她是做了一个什么样的梦,让她害怕成了这样子。
低头看着苏酒歌苍白的面孔,他心疼,摸着苏酒歌的脸,低头亲吻她的额头,鼻尖,嘴唇。
“阿深…阿深啊…”
听着苏酒歌一遍又一遍的喊着他的名字,又不忍心喊醒她,只能悉心照料。
附近传来警车的声音,苏沅沅和那男人慌了,那男人随手在旁边拿起铁棍就朝霍许深的脑袋上砸了过去,霍许深整个人倒在地上。
脑袋上的鲜血一停的涌出来,“啊啊啊啊!”苏酒歌疯狂的捂住脑袋抓着头发。
“是你!是你叫的!”那男人还想再来一棍,苏沅沅拉住他,“快走吧!等会警察上来了,我们都走不掉了!”

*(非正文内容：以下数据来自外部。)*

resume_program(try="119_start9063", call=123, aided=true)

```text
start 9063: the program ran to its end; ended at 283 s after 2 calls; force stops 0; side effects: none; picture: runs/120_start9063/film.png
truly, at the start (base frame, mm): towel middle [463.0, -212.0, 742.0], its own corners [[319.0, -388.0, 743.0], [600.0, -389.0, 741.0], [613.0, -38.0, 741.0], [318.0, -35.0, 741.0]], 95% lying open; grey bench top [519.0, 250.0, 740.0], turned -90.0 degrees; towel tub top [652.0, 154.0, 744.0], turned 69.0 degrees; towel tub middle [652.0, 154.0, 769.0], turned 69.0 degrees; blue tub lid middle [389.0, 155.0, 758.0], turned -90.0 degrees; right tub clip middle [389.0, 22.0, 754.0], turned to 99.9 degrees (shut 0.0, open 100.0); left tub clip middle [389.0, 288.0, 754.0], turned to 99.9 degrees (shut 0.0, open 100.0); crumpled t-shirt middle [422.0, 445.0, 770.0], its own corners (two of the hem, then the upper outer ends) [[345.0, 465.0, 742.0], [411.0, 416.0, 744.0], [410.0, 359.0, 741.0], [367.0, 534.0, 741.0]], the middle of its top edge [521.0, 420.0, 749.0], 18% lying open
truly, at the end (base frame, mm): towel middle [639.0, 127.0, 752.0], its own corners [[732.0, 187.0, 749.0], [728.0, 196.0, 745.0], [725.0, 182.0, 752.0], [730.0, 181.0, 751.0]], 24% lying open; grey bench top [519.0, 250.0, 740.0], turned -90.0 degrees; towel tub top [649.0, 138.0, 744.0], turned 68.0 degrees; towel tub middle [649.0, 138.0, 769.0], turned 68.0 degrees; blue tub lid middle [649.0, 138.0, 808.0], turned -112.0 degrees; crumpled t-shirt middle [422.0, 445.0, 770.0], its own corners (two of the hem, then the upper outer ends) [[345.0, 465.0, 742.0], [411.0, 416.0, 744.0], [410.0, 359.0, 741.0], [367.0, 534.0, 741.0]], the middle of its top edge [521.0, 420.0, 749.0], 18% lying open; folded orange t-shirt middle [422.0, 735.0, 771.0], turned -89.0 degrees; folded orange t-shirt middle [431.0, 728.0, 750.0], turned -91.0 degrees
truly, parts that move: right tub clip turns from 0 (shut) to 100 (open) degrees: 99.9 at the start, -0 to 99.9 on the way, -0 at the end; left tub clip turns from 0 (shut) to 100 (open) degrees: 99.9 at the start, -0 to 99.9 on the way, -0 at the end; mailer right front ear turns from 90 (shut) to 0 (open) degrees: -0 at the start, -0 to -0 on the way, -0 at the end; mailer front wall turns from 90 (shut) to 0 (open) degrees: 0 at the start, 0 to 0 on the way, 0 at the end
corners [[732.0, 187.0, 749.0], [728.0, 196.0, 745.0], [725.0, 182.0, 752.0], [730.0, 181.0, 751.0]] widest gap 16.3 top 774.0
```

苏沅沅把那男人拽走,狙击者刚要撤离,就没摸上来的小风一枪爆头。
霍白赶过来,就看见那男人和苏沅沅两人正在逃跑,想也不想,直接掏出抢,给他们来一发。
连续打了好几枪,那男人大腿上中了一枪,背后也中了一枪。
霍白让小花小月小雪,追上去,“抓回来,死要见尸活要见人!”
“是!”
霍白蹲下,把霍许深搂住,“四爷,四爷,四爷!你怎么样?!”
水漫上了“苏酒歌”的胸口,赶来的手下,把水缸砸了,解开“苏酒歌”的绳子,小心撕开胶布,扯开眼罩。
“苏酒歌”才觉得自己活过来了,看着霍白怀里已经快要昏过去的霍许深,什么也不顾的站起来要跑过去,可是被水浸泡了那么久,腿早就没有知觉了。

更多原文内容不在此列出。